Give up? No. They focus on solutions, rather than problems.

So says Jason Selk, author of Relentless Solution Focus, with Ellen Reed.

Selk is a performance coach who has worked with business leaders and superstar athletes. As director of Mental Training for the St. Louis Cardinals, he played an important role in the team’s first World Series victory in more than twenty years in 2006, and their second in 2011.

Twenty years ago, Selk’s goal was to combine what he knew about cognitive neuroscience, brain chemistry, and human performance in order to create a training method to teach people how to develop a solution-focus that characterizes most top performers. Since then, he has taught his method to businesspeople and athletes who have used it to accomplish their goals.

Although this is contrary to the way humans are hardwired, “mentally tough people actually choose the thoughts that cause them to take actions that lead to positive outcomes,” explains Selk.

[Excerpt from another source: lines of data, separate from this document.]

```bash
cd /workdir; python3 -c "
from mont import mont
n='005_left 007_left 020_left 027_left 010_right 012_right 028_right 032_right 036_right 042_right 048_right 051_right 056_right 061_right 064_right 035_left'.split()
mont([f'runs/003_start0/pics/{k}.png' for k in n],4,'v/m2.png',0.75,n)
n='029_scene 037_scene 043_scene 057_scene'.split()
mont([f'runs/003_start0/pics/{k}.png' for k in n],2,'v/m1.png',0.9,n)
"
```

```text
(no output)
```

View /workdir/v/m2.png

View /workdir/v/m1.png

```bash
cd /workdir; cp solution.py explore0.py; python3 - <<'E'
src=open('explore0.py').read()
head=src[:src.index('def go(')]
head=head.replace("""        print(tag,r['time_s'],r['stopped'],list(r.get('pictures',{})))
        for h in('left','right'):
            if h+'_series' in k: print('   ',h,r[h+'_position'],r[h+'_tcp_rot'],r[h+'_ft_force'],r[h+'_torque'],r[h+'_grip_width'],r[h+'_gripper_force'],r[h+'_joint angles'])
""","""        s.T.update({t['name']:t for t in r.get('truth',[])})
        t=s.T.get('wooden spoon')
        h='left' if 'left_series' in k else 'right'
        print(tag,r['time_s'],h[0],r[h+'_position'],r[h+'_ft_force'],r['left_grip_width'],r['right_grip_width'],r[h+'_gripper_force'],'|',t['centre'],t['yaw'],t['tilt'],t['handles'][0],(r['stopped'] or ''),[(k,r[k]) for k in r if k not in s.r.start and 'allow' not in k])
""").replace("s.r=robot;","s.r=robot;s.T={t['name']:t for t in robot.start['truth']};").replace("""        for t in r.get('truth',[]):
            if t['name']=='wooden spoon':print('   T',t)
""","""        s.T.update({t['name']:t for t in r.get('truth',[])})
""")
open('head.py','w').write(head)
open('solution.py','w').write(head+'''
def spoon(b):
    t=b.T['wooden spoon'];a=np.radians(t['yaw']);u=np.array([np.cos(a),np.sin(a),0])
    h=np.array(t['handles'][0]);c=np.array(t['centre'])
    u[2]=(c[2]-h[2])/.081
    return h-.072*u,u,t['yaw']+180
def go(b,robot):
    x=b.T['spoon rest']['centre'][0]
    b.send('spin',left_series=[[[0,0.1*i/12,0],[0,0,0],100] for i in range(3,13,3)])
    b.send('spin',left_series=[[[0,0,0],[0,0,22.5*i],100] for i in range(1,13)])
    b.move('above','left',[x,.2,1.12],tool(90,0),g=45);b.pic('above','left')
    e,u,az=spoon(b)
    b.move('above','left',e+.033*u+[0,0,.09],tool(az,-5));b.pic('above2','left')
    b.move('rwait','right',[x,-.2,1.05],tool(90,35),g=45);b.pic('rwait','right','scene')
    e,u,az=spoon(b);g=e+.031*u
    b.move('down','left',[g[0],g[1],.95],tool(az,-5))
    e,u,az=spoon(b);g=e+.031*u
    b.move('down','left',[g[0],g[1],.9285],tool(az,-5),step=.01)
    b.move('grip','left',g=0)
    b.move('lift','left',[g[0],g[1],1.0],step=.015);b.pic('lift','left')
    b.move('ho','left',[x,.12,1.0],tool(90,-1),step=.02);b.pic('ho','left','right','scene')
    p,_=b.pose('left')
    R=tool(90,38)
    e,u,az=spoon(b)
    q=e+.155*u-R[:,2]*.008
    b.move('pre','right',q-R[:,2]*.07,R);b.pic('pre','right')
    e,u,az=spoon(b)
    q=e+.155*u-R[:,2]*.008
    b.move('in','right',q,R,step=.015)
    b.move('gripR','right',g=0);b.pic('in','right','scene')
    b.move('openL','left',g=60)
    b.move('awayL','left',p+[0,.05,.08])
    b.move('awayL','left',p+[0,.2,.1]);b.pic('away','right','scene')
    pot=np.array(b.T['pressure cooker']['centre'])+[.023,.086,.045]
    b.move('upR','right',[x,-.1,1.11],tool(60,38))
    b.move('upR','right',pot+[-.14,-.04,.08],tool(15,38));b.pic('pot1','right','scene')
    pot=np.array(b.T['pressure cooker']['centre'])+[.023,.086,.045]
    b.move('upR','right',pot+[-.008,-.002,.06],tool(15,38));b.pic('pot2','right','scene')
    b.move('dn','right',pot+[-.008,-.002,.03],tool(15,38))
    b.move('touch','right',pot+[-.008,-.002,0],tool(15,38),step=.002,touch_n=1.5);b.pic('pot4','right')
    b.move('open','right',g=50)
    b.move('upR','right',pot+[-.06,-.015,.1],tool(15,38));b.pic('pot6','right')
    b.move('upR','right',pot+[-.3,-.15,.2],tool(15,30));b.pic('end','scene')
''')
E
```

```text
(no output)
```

“Over millennia, our very survival relied on our ability to be alert to potential dangers,” said Selk. That is, we are pre-disposed to look for problems — what he calls “problem-centric thought.” This negativity bias significantly limits our potential and increases stress, pressure, and underperformance.

By developing a Relentless Solution Focus (RSF) — which Selk and cowriter Reed have taught to tens of thousands of clients — people will not only be prepared for adversity, but will be able to thrive in it. The mind-training program makes it possible to reframe every problem into an opportunity for positive, productive action. The process includes the following three parts:

1. Recognize. First, recognize when negative thinking has set in. Selk said the RSF process teaches people to be alert to negative thoughts, and to use the onset of this thinking to create positive behavior change. This is important because what anyone focuses on expands. Focusing on problems makes them larger and less manageable.

2. Replace. Once you’re aware of your problem-focused thoughts, it is essential to replace the negative thinking with more positive thoughts. The key is to do it quickly, within 60 seconds or less. To do this, people must ask themselves one simple question: What is one thing I can do right now that could make this better? Selk suggests using what he calls “the mental chalkboard” to ensure that people focus on solutions. “Fortunately, just as focusing on problems causes them to expand, focusing on solutions has the same effect,” he said.

3. Retrain . “No muscle becomes strong without training, developing mental strength requires training, as well,” explains Selk. While negative thinking is hardwired, the brain has the ability to change.

According to Selk, Relentless Solution Focus offers tools that enable readers to train their minds in only three minutes per day.